— Каждого из них, да и себя самого, ты можешь причислить к одной из этих групп! Но будь внимателен, — предупреждал он, — птицы, говорят, всегда слышат собственное пение с опозданием на день, а свою последнюю песню — никогда. И ты учись у них этому умению — слушать свое пение задним числом.
— Но что же будет тогда с моей последней песней? — спросил Никола Биляр.
— Ее ты не услышишь никогда! — спокойно ответил учитель, а ногти на его больших пальцах, словно клювы насмерть схватившихся стервятников, сцеплялись и расцеплялись, скрежеща и обламываясь и злобно, вновь и вновь, наскакивая друг на друга.
Стояла чистая неделя, ложками нельзя было пользоваться, по улицам высились заснеженные остовы деревьев. Никола Биляр слушал, как хмельной, пропитанный вином сазан тихонько посвистывает где-то в глубине дома.

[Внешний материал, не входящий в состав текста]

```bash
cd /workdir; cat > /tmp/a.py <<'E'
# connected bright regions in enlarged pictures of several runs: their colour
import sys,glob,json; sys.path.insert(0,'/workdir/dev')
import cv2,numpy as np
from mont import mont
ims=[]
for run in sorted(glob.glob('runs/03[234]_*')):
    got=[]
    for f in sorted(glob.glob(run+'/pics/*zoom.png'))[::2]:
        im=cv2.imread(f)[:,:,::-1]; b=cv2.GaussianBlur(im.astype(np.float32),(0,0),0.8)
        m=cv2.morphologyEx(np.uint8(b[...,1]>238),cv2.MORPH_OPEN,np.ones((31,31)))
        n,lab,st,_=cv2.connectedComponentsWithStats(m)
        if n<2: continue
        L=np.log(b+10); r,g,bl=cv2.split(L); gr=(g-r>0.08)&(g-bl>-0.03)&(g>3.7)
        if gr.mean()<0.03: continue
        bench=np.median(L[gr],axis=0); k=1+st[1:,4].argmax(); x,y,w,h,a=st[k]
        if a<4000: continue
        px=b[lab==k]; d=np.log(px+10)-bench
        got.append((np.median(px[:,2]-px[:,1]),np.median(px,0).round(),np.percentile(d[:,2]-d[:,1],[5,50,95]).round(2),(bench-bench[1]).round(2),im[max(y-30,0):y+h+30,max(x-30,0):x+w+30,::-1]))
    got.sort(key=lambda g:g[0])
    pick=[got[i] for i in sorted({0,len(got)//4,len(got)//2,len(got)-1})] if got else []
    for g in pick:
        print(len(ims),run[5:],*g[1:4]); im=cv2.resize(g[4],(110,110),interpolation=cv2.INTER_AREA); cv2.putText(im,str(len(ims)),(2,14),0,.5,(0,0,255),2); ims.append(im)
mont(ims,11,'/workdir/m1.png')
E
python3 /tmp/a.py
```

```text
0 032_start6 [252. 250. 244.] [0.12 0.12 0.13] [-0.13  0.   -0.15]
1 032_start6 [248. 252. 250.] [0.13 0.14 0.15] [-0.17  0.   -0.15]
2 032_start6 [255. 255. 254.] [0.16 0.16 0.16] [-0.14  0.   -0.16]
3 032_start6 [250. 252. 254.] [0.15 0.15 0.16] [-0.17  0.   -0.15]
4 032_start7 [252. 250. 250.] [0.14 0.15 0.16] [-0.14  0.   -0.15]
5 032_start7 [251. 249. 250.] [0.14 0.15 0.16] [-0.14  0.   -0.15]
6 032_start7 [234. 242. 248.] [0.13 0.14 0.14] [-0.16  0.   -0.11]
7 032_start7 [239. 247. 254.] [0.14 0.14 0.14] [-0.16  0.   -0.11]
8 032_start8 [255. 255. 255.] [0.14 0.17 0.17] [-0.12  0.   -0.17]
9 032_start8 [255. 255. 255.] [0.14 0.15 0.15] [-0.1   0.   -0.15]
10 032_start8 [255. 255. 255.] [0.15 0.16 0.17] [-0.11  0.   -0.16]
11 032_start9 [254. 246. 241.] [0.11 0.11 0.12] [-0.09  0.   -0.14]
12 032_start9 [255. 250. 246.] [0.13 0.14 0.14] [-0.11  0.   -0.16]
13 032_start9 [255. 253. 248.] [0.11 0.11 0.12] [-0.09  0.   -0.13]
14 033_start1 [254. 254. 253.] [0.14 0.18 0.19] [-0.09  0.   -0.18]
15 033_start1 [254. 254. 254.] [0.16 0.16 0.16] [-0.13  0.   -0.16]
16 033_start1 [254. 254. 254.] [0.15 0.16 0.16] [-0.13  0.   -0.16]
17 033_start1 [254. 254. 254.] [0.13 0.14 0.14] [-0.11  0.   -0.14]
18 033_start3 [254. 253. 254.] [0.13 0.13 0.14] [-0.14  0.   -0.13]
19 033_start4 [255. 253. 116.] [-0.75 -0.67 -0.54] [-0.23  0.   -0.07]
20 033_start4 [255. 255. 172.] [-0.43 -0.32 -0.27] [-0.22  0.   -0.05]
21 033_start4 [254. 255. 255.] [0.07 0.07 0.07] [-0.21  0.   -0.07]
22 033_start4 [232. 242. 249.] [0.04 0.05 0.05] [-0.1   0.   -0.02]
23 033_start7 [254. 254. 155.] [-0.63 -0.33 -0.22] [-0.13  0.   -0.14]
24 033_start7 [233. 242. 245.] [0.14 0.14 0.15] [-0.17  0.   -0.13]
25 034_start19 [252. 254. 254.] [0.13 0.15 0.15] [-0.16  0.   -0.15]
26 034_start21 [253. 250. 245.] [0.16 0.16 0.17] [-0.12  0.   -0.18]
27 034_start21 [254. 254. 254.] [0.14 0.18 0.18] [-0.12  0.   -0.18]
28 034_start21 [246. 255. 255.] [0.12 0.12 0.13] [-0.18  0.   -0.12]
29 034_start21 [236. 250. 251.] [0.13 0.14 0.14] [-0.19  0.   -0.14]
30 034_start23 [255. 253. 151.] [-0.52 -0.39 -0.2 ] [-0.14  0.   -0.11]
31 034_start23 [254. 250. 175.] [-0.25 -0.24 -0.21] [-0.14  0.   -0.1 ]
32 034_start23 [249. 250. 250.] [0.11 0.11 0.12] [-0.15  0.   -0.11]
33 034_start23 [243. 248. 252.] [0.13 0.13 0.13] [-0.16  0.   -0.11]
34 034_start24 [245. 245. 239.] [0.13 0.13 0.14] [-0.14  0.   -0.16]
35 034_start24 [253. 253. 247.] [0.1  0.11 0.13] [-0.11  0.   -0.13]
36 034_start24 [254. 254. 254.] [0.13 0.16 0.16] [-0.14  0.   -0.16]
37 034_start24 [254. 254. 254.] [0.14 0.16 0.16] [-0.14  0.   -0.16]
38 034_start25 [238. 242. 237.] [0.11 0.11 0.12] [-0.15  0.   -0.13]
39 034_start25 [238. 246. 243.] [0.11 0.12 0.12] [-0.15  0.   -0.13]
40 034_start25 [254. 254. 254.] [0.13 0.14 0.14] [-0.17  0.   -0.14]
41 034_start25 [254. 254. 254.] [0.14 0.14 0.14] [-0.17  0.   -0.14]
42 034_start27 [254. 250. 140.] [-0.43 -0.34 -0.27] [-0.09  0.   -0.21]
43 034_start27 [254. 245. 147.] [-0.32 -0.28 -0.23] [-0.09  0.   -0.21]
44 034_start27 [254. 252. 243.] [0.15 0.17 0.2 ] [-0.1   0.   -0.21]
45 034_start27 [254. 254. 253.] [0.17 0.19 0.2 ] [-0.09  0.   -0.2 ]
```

Было холодно, шел 1944 год. Тем временем песня о кольце, нагайке и балалайке находилась уже в Крыму. 19 сентября, перейдя румынскую границу, она вошла в Темишвар. Советские танкисты унесли ее на север, в Сербию. Продвигаясь вместе с бронетанковым корпусом вдоль южного берега Дуная, она 10 октября оказалась под Белградом и вскоре полюбилась партизанам. Немцы отступали. Биляр доживал на свете свой четырнадцатый год. Локти на столе, уши в ладошках, мальчик сидел над книжкой, загадывая, произнесет ли кто из находящихся в комнате слово «дом» в тот самый миг, когда оно будет прочитано им в книге, но ничего такого не случилось. Но ему как раз попалось слово «тамбура», когда в комнату вошел отец, держа в руках что-то завернутое в шаль. Мальчик поднялся, развязал узел и увидел тамбуру с таким тугим лоснящимся брюшком, что, казалось, вот-вот появятся на свет маленькие тамбурята. Никола взял инструмент в руки и, как слепой, шаря по нему пальцами, нашел нужный лад и тотчас заиграл. Утренние и вечерние песни, выученные на уроках музыки, он пропустил через металлические струны — словно перебрал по порядку копну волос и нащупал тайную линию пробора, словно попробовал на язык слова незнакомого языка и заговорил — и родилось что-то, сплавившее старое и новое.
«Этого мало только тому, кто стареет на пять лет в час», — подумал он и положил инструмент на полку над изголовьем постели, чтобы всегда иметь его под рукой. Теперь там лежали три вещи: кольцо, плеть и тамбура.
Тем временем, перед самым бегством из города, оккупанты напали на след подпольщиков и повсюду разослали шпиков. Типы в серых шляпах вертелись на каждом шагу. Им был известен пароль группы — «Кольцо, плеть и тамбура», но никто еще не знал, что этими словами начинается одна из русских песен. Слух дошел до ушей учителя. Однажды, когда снег валил и в книжке, и на улице, появился учитель пения, но не как обычно — в пятницу, а в воскресенье, так что Николе показалось, что старик тоже проживает за день три дня, потому их пятница и пришлась на воскресенье. Вот как было дело.
Позвонили в дверь. Никола знал, что звонят, раньше, чем услышал звонок. Он почувствовал, как звук медленно пересек прихожую, потом, коснувшись занавески, свернул в кухню и спустя еще какое-то время вкатился в его комнату. Никола отправился открывать, но у него полдня уходило на один только шаг, поэтому пять обычных шагов он преодолел за сутки. И к двери подошел как раз тогда, когда было нужно, вовремя: в воскресенье вместо пятницы. Учитель извинился, сказав, что перепутал расписание уроков. Он был одет, как будто собрался в дальнюю дорогу: в желтых сапогах, с кнутом. С ним вошли двое в серых шляпах.
Старик показал им на полке над кроватью мальчика три вещи: кольцо, плеть и тамбуру.
— Это твое? — спросили Николу вошедшие.
— Мое, — спокойно ответил Биляр.
Люди в серых шляпах сгребли вещественные доказательства, заломили мальчику руки за спину, набросили ему на и печи пальто и вывели из дому. Был октябрь, холода стояли такие, что стучали зубы и трескались зеркала, русские пушки грохотали под Авалой, и Никола Биляр спросил учителя, существует ли и что означает слово продромос. То самое слово, из сна.
— Продромос, — ответил учитель, — греческое слово, означает оно предшественника, предтечу. Это имя учителя Христа.
Они дошли до Дуная, вместе с Николой сели в лодку, привязали мальчика за шею к склонившейся над рекой вербе и направили лодку к другому берегу. Он повис, по колено погрузившись в воду. Сначала он бил по воде ногами, чтобы веревка не могла затянуться и задушить его. А потом устал и обмяк.